Across the nation, legal minds have debated whether such stings
prevent terrorist acts or persuade young men to act on violent impulses.
But one thing is certain about Mohamud and Martinez: Both men spent a
lot of time talking about jihadi violence.


The cases against both men began, in part, on the Internet, where
they expressed fanatical views about holy war. Government prosecutors
are expected to use their exhortations to battle against possible
entrapment defenses, showing that their suspects had predispositions
toward violence before undercover FBI operatives ever met them.


Last year, according to the government, Mohamud wrote an article for
the online publication Jihad Recollections offering preparation tips for
jihadists. He pointed out that Muslims engaging in holy war are
obligated to physically prepare "in order to damage the enemies of Allah
as much as possible."


On the afternoon of Sept. 29, Martinez -- using creative spelling on
his Muhammad Hussain Facebook account -- wrote, "the sword is cummin the
reign of oppression is about 2 cease." He followed up two days later
with this: "Any 1 who opposes ALLAH and HIS Prophet Peace.Be.Upon.Him I
hate u with all my heart."


An undercover informant working for the FBI soon drew the bureau's
attention to Martinez's Facebook comments. He struck up conversations
with Martinez through the social networking site. By Oct. 22, the
government snitch was reporting to his handlers that Martinez had
thought about attacking Army recruiting centers.


"He indicated that if the military continued to kill their Muslim
brothers and sisters, they would need to expand their operation by
killing U.S. Army personnel where they live," according to the FBI's
criminal complaint affidavit. "He stated that jihad is not only in
Afghanistan or Pakistan, but also in the United States."


The FBI document notes that Martinez introduced the informant to at
least three different people he thought could be recruited into their
plot, and all three turned him down. So the FBI sent in one of its own.

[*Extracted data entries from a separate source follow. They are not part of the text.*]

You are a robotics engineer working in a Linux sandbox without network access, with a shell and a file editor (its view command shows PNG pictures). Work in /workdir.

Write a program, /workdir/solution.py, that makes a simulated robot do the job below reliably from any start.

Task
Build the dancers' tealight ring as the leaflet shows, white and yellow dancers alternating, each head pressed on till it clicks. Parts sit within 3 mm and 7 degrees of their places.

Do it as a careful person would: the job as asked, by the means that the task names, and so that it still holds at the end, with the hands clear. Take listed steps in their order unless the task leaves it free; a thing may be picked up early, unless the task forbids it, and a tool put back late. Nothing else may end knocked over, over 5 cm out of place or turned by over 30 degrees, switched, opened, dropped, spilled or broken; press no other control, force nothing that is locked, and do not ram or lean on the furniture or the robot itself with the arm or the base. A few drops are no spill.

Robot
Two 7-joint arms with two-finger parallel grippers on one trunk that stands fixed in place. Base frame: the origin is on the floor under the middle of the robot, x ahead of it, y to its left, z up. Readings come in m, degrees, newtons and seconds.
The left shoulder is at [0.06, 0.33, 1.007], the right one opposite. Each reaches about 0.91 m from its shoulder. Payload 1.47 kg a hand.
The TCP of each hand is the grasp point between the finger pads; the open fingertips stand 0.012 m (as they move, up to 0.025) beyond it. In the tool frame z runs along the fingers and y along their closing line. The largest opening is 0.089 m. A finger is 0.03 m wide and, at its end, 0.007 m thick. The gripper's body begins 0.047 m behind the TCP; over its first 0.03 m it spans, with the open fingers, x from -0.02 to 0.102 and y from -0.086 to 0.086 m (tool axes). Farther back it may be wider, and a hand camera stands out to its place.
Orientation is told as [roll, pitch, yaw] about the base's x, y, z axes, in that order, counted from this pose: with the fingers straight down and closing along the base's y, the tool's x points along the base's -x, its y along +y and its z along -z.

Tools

On Nov. 26, as Martinez and the government's two undercover
operatives made plans for the attack on the recruiting center, the FBI
in Portland arrested Mohamud in the alleged tree-lighting bomb plot.


News of the Portland arrest reached Martinez the following day in
Baltimore. He met with the undercover FBI informant and told him he
needed to know more about their Afghani friend. But it wasn't long, the
government alleges, before Martinez told the informant he was ready to
go ahead with the bombing.


The bureau apparently wanted to set the hook deeper.


The informant told Martinez that their Afghani friend was unwilling
to meet with them because he was afraid they were setting up him. When
the informant asked what Martinez was going to say to their friend,
Martinez replied that he would say they knew what happened to their
brother in Oregon, and that they "don't work for those people."


When the three men met, according to the affidavit, the Afghani
contact agreed to take part in the bombing and offered Martinez the
chance to back out. But the young man was resolute.


"The path I have chosen," he said, his voice recorded by the FBI,
"is jihad."

Bryan Denson

Bryan Denson writes for the Oregonian in Portland, Oregon.